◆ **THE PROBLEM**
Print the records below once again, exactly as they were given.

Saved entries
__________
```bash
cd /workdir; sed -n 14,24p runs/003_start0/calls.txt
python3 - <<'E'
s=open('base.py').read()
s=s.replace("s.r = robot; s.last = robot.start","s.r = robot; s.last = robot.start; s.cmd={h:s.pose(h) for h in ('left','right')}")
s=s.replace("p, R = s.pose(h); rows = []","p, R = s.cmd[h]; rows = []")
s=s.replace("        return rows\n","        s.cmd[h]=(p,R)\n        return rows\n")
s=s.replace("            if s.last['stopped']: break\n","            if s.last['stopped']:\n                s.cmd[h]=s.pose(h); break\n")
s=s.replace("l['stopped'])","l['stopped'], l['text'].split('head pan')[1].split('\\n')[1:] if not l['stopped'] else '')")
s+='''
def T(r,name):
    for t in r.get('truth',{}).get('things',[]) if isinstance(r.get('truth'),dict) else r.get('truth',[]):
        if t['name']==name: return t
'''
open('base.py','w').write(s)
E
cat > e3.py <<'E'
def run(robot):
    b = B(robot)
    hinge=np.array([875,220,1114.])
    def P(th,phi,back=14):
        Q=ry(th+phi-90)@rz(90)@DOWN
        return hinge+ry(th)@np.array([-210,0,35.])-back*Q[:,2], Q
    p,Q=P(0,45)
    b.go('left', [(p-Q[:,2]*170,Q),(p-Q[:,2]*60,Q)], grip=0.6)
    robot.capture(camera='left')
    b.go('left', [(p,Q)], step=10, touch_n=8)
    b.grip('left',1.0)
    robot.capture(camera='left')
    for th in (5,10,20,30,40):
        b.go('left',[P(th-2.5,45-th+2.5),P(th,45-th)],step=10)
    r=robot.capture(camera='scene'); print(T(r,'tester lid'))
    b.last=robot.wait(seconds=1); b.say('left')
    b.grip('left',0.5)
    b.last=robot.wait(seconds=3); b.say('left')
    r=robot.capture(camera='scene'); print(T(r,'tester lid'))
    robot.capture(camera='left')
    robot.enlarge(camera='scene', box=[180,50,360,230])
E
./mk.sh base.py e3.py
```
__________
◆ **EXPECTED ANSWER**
```bash
cd /workdir; sed -n 14,24p runs/003_start0/calls.txt
python3 - <<'E'
s=open('base.py').read()
s=s.replace("s.r = robot; s.last = robot.start","s.r = robot; s.last = robot.start; s.cmd={h:s.pose(h) for h in ('left','right')}")
s=s.replace("p, R = s.pose(h); rows = []","p, R = s.cmd[h]; rows = []")
s=s.replace("        return rows\n","        s.cmd[h]=(p,R)\n        return rows\n")
s=s.replace("            if s.last['stopped']: break\n","            if s.last['stopped']:\n                s.cmd[h]=s.pose(h); break\n")
s=s.replace("l['stopped'])","l['stopped'], l['text'].split('head pan')[1].split('\\n')[1:] if not l['stopped'] else '')")
s+='''
def T(r,name):
    for t in r.get('truth',{}).get('things',[]) if isinstance(r.get('truth'),dict) else r.get('truth',[]):
        if t['name']==name: return t
'''
open('base.py','w').write(s)
E
cat > e3.py <<'E'
def run(robot):
    b = B(robot)
    hinge=np.array([875,220,1114.])
    def P(th,phi,back=14):
        Q=ry(th+phi-90)@rz(90)@DOWN
        return hinge+ry(th)@np.array([-210,0,35.])-back*Q[:,2], Q
    p,Q=P(0,45)
    b.go('left', [(p-Q[:,2]*170,Q),(p-Q[:,2]*60,Q)], grip=0.6)
    robot.capture(camera='left')
    b.go('left', [(p,Q)], step=10, touch_n=8)
    b.grip('left',1.0)
    robot.capture(camera='left')
    for th in (5,10,20,30,40):
        b.go('left',[P(th-2.5,45-th+2.5),P(th,45-th)],step=10)
    r=robot.capture(camera='scene'); print(T(r,'tester lid'))
    b.last=robot.wait(seconds=1); b.say('left')
    b.grip('left',0.5)
    b.last=robot.wait(seconds=3); b.say('left')
    r=robot.capture(camera='scene'); print(T(r,'tester lid'))
    robot.capture(camera='left')
    robot.enlarge(camera='scene', box=[180,50,360,230])
E
./mk.sh base.py e3.py
```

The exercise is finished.